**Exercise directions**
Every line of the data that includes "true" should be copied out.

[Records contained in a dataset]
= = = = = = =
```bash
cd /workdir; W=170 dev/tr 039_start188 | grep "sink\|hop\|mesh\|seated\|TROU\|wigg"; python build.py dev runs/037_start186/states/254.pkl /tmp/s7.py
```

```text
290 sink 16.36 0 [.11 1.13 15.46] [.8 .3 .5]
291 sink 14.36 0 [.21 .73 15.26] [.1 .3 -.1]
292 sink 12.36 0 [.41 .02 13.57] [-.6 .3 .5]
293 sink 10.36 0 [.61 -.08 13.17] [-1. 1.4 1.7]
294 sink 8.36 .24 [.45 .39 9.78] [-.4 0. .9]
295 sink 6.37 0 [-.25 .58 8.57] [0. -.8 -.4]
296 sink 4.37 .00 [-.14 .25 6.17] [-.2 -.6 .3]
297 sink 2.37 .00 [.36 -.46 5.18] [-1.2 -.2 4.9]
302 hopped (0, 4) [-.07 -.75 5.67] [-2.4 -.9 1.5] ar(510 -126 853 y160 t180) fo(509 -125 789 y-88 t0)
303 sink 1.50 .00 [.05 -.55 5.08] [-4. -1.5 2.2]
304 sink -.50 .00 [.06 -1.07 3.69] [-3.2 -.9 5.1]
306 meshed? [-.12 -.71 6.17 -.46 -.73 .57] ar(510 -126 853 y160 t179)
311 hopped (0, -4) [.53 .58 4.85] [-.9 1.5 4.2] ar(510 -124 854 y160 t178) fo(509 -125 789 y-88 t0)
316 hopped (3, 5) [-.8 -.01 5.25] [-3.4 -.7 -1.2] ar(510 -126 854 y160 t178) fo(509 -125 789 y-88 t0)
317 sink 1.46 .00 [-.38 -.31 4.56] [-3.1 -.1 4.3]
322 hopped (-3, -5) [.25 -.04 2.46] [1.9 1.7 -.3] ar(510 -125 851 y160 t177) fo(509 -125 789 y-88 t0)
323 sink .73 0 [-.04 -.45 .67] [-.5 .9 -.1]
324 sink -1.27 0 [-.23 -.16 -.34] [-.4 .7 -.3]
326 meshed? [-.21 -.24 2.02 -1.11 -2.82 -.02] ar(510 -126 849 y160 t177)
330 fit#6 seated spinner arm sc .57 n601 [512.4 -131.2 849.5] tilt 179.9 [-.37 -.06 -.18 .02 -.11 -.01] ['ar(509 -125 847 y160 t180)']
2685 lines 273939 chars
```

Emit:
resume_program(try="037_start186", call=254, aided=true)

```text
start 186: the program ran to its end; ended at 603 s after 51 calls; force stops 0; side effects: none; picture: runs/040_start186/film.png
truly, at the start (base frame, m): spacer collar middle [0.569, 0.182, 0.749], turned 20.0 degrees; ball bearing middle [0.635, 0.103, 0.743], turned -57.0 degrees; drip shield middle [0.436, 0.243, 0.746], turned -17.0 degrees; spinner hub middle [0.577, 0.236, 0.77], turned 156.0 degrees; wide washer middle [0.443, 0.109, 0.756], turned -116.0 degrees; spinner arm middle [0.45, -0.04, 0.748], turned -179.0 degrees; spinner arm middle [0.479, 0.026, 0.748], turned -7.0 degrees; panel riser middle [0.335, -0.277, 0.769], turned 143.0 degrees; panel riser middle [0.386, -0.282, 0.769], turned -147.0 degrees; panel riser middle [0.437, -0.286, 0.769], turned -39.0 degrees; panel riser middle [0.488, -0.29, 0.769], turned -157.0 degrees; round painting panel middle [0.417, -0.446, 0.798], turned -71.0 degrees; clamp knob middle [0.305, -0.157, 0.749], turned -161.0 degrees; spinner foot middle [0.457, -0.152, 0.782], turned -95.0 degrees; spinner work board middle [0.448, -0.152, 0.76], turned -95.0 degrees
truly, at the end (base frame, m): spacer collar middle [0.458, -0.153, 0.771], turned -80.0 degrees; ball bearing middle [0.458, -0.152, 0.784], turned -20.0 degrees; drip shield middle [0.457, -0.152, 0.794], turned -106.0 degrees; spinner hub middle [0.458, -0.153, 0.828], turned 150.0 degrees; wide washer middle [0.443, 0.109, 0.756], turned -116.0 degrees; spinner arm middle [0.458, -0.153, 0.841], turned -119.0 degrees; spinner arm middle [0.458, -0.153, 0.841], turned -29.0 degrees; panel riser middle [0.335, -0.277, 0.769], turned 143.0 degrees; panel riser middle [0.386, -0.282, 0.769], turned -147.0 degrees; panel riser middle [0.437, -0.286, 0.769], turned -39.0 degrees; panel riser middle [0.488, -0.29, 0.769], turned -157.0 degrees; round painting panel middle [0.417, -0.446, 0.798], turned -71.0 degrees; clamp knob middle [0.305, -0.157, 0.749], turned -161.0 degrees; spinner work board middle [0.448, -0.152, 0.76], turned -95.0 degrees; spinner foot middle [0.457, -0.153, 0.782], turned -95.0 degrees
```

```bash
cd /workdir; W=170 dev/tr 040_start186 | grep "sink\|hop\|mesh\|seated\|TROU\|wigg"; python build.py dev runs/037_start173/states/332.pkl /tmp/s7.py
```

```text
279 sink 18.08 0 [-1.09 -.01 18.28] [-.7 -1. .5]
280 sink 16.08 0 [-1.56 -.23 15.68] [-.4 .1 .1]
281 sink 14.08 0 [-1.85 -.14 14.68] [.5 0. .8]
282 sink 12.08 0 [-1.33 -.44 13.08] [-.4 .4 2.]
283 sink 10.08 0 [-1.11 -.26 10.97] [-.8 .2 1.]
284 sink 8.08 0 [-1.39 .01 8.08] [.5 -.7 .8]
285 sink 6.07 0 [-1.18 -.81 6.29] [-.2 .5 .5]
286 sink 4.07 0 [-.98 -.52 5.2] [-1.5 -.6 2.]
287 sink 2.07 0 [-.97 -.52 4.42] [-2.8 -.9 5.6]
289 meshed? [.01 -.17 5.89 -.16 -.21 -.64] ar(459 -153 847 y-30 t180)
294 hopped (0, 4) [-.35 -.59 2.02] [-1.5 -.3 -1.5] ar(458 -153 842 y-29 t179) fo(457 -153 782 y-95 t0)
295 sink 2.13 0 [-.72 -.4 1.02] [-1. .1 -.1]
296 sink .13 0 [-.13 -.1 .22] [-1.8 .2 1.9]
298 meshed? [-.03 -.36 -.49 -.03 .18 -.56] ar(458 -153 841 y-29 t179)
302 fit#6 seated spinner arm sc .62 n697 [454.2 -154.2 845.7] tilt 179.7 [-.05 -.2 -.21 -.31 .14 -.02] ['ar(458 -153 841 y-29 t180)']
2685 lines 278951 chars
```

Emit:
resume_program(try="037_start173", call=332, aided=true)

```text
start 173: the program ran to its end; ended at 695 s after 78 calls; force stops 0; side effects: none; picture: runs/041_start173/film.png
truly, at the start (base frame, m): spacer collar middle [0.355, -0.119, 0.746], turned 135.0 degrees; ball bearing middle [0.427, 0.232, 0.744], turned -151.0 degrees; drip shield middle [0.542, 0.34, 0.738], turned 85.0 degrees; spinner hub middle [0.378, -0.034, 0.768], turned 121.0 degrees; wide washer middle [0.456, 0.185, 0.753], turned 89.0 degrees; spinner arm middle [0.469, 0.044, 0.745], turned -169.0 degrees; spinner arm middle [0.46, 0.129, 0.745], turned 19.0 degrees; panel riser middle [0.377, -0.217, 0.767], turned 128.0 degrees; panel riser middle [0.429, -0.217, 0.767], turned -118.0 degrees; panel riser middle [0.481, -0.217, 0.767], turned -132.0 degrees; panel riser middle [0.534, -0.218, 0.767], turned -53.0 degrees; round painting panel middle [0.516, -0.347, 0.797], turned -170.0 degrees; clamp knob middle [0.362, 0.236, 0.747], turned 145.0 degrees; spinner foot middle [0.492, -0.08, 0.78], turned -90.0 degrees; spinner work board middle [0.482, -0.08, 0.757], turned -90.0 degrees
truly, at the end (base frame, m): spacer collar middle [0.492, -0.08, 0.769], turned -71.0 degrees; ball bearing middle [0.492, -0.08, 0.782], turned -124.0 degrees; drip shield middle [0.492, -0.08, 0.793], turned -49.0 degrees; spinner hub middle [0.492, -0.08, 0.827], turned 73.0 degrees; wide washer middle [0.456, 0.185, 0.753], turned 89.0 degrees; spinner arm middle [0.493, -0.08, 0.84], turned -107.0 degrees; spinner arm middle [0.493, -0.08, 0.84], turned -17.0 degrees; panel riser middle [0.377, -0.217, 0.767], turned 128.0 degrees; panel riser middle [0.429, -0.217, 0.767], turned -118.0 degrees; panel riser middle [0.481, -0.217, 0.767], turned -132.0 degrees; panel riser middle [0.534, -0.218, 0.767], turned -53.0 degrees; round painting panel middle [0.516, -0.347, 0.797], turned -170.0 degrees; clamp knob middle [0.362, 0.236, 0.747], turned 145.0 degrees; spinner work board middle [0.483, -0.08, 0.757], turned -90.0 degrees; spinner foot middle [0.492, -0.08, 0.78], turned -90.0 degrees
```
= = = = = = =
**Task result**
resume_program(try="037_start186", call=254, aided=true)
resume_program(try="037_start173", call=332, aided=true)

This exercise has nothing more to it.